FCC Chairman calls for investigations into Disney’s diversity, equity, and inclusion practices

The Federal Communications Commission chair said Friday that he has launched an investigation into Disney’s diversity, equity and inclusion program in his latest attempt under the Trump administration to stop such efforts.

In a letter to Disney’s CEO Robert Iger, chairman Brendan Kerr said the company’s program to increase job diversity and promote racial-based affinity groups appears to violate equal employment opportunities regulations.

“Disney wants to ensure that virtually all discriminatory initiatives will be completed, not just the name,” Kerr said in a letter sent Thursday. “In another case, Disney’s actions – whether they’re ongoing or recently terminated, we want to determine whether they’re always in compliance with applicable FCC rules.”

A Disney spokesman said the company is reviewing the FCC letter. “We look forward to being involved with the committee to answer that question.”

Veteran Republican regulator Kerr began his tenure as FCC chair in January by launching a drastic campaign to scrutinize the media, sought to eradicate left-leaning bias and policy allegations that were corned by the president.

Last month he began a similar diversity and inclusion investigation into Comcast, the parent company of NBCuniversal. Kerr also said the agency’s merger reviews will include a survey of the company’s DEI program.

The investigation continues Presidential Order Trump was banned from “illegal and immoral” DEI programs in the federal government on his first day. A day later, Kerr announced that he would be closing his promotion of diversity and equity in the FCC’s strategic planning, budget and economic reporting.

It is unclear whether the FCC, which normally serves as a cable television watchdog, distributing licenses to broadcast television and radio stations, has the power to punish media companies for its diversity initiative. Kerr argues that a wide range of “public interest” standards can be applied to scrutiny companies such as Disney, which owns ABC and ESPN, and Disney, such as television stations around the country.

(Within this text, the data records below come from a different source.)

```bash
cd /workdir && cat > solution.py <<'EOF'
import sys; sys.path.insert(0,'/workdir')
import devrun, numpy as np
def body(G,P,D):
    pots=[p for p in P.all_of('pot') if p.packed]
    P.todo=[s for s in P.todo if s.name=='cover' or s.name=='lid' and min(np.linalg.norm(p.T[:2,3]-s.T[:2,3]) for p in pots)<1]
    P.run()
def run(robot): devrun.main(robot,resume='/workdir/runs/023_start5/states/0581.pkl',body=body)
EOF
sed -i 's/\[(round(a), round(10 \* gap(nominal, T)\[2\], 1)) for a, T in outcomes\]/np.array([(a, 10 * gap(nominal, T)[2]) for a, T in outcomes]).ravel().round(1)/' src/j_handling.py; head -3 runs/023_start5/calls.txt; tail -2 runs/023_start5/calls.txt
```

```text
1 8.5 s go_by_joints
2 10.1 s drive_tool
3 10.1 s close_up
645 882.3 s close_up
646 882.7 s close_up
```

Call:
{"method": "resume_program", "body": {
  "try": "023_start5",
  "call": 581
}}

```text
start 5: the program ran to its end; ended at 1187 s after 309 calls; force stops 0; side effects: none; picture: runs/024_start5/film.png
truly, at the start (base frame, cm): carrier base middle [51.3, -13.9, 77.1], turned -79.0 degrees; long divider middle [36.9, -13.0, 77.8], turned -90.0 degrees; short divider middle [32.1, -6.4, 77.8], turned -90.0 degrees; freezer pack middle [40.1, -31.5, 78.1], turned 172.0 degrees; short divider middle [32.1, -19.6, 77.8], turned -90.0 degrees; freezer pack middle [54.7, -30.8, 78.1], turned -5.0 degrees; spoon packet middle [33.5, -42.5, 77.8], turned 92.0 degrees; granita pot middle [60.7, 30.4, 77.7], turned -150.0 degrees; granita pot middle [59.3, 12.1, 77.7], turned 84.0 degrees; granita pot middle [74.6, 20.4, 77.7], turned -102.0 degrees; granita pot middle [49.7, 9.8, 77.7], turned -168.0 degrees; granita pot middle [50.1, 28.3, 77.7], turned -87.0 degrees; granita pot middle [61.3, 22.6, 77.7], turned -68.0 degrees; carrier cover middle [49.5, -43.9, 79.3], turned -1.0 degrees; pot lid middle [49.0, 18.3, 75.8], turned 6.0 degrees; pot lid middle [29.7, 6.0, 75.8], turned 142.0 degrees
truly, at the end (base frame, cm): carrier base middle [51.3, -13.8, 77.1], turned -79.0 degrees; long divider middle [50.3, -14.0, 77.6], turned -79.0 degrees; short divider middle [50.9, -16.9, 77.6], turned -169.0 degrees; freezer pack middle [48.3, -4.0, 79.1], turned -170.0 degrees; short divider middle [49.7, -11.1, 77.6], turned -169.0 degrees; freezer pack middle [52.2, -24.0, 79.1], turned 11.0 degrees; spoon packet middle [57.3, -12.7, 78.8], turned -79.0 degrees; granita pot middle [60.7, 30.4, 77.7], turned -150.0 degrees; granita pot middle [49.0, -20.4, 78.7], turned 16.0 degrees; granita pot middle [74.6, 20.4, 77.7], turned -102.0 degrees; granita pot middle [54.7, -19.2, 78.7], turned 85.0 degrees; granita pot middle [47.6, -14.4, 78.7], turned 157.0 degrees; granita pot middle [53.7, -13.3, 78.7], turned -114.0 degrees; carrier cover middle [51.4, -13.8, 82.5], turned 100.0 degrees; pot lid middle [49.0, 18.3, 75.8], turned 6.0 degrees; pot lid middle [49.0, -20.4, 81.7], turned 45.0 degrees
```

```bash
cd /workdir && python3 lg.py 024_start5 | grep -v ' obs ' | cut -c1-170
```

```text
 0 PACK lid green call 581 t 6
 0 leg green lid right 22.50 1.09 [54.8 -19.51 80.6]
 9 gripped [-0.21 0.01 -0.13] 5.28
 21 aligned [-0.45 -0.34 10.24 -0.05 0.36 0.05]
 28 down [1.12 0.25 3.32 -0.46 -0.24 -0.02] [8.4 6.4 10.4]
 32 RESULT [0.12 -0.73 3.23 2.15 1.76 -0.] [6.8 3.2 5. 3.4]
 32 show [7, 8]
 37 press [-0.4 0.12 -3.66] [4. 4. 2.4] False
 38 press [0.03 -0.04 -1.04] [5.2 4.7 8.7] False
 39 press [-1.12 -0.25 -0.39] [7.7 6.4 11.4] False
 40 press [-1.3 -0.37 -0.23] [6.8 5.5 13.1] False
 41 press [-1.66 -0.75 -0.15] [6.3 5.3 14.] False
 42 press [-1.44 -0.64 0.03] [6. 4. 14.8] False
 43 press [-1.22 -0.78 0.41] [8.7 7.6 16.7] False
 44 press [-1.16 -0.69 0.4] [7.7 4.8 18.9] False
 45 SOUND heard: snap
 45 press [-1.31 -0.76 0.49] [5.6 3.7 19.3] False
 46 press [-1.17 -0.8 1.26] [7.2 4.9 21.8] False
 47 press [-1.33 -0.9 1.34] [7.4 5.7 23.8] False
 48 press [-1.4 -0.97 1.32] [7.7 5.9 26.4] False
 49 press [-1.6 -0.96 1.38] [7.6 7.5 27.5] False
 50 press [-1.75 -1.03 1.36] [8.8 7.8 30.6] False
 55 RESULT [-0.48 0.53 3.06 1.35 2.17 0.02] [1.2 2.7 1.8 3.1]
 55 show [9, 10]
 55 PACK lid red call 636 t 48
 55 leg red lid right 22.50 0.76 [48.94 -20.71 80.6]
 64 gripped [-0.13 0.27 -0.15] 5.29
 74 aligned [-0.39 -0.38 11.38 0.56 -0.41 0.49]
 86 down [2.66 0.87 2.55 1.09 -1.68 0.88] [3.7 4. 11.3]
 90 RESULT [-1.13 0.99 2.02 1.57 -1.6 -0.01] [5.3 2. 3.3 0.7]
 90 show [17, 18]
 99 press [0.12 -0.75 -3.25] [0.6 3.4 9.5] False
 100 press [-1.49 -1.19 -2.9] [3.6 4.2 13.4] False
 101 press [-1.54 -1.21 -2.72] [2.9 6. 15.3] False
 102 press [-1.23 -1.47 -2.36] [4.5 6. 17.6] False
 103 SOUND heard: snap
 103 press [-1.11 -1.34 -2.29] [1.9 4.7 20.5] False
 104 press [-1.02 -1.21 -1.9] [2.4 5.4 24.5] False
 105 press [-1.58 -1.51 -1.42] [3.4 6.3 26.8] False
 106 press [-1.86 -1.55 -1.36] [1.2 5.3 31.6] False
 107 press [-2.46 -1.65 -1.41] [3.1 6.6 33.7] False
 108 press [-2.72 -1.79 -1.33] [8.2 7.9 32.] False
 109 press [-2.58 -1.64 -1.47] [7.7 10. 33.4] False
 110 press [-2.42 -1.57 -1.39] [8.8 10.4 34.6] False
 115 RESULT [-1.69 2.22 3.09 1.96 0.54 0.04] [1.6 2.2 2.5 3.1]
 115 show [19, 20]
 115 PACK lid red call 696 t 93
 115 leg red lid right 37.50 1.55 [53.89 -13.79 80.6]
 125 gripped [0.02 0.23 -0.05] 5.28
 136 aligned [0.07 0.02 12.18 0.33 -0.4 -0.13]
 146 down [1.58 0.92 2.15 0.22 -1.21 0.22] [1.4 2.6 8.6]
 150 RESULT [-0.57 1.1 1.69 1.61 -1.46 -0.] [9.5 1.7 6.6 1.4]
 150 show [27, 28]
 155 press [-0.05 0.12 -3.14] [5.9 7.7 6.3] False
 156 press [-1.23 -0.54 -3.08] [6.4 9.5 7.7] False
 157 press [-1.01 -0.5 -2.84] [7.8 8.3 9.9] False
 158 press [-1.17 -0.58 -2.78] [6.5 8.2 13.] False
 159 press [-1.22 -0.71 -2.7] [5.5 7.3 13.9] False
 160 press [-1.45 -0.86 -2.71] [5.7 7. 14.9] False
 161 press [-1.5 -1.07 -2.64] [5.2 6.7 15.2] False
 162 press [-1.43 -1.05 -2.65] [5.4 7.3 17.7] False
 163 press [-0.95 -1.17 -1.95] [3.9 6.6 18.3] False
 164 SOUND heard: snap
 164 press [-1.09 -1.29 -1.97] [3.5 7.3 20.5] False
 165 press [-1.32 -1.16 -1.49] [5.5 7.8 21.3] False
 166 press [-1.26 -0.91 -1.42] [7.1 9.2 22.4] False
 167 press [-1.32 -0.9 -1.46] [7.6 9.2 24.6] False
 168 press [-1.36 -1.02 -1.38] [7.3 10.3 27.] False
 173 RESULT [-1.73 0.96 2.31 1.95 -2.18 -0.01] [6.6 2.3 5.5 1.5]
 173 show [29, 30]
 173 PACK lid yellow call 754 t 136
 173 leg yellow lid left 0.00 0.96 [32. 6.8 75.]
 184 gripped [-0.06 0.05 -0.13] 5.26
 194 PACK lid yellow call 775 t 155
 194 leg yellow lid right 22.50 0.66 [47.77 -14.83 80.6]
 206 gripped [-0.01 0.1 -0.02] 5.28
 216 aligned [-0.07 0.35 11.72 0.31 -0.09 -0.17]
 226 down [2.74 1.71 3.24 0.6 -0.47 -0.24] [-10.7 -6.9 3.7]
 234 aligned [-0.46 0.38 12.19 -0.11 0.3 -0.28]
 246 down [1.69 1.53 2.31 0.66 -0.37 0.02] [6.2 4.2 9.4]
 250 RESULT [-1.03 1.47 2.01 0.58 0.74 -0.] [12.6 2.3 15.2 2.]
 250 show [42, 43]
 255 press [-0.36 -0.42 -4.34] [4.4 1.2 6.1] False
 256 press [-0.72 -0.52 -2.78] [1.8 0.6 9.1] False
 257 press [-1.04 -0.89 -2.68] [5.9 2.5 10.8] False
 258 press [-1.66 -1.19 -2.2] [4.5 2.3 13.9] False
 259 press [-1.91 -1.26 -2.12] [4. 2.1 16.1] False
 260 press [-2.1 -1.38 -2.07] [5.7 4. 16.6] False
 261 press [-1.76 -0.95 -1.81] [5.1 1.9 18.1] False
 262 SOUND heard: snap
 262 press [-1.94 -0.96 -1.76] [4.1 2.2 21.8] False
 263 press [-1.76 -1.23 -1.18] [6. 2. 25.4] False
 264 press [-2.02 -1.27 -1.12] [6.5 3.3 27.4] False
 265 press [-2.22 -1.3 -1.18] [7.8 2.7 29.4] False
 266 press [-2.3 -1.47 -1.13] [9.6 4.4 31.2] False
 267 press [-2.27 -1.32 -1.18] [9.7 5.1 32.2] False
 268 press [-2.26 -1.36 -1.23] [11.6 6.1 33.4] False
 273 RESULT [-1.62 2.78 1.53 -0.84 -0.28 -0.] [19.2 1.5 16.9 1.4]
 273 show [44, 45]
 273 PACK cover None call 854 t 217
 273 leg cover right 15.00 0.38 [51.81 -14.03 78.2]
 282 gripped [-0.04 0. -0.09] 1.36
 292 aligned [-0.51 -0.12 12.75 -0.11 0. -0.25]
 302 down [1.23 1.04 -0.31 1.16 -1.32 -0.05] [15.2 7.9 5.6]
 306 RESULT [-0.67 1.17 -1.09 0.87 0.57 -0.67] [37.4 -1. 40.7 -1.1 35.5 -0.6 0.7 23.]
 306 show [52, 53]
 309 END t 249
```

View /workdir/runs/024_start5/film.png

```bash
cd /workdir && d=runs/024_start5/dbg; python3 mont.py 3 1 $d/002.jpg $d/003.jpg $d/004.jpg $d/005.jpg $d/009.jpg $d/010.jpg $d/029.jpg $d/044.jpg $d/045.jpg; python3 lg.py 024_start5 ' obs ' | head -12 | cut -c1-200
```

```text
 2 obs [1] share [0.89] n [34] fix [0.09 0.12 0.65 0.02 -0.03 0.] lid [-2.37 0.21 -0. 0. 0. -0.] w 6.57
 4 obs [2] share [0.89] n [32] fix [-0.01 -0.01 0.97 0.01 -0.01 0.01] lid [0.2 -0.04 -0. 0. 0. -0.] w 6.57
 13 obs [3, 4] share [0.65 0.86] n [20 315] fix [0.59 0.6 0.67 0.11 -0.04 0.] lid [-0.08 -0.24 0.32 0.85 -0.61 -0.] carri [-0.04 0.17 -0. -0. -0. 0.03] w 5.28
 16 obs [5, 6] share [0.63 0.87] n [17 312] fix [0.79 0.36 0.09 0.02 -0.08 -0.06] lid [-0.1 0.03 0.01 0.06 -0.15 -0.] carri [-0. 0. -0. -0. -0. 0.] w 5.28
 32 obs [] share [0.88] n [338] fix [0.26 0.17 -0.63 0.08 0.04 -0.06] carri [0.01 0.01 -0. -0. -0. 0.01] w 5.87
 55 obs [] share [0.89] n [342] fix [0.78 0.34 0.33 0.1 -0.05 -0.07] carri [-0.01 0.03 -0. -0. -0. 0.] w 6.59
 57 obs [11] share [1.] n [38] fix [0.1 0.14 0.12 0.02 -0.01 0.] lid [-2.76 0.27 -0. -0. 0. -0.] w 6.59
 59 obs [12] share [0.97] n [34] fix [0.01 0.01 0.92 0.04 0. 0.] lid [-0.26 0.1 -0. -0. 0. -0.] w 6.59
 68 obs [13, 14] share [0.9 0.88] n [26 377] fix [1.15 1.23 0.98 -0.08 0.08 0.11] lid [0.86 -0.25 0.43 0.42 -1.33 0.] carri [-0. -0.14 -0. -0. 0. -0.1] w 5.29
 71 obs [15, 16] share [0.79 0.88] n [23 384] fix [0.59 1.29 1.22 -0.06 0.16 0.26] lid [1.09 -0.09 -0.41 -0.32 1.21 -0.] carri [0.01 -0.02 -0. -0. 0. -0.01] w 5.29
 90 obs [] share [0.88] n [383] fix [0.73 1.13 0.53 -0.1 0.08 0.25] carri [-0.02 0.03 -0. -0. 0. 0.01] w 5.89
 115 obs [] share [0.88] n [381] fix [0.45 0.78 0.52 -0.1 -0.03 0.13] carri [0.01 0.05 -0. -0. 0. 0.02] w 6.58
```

FCC experts said Kerr’s investigation could be challenged in court.

“It’s about bullying and threats,” said Andrew Schwartzman, a senior advisor to the Benton Institute for Broadband Society. Kerr’s most powerful tool is his vote on the committee to approve mergers and acquisitions, he said.

Trump nominated Kerr has launched an investigation since he chaired several news outlets, including PBS and NPR, accused him of left-leaning political bias. He investigated an interview that CBS’s “60 minutes” was conducted with former vice president Kamala Harris and released an investigation by San Francisco radio station KCBS regarding reports of immigration enforcement measures.

Kerr publicly agreed to the administration’s promise to cut regulations significantly, chase big technology, and punish television networks for political bias. Kerr is restructuring independent bodies, expanding its duties and using it as a political weapon of rights, Telecommunications lawyers and analysts said.

Brooks Burns Contributed with a report from Los Angeles.

Source: www.nytimes.com

Reliance reportedly nearing agreement to purchase Disney’s India operations

Reliance is reportedly close to agreeing to buy Disney’s India operations as Mukesh Ambani’s oil telecom empire looks to expand its digital and television assets.

Disney values ​​its India operations at about $10 billion, while Reliance pegs its assets at $7 billion to $8 billion, Bloomberg News reported on Monday. According to the report, a deal could be signed and announced as early as next month.

Reliance said in an earlier statement that the company is constantly evaluating properties for acquisition.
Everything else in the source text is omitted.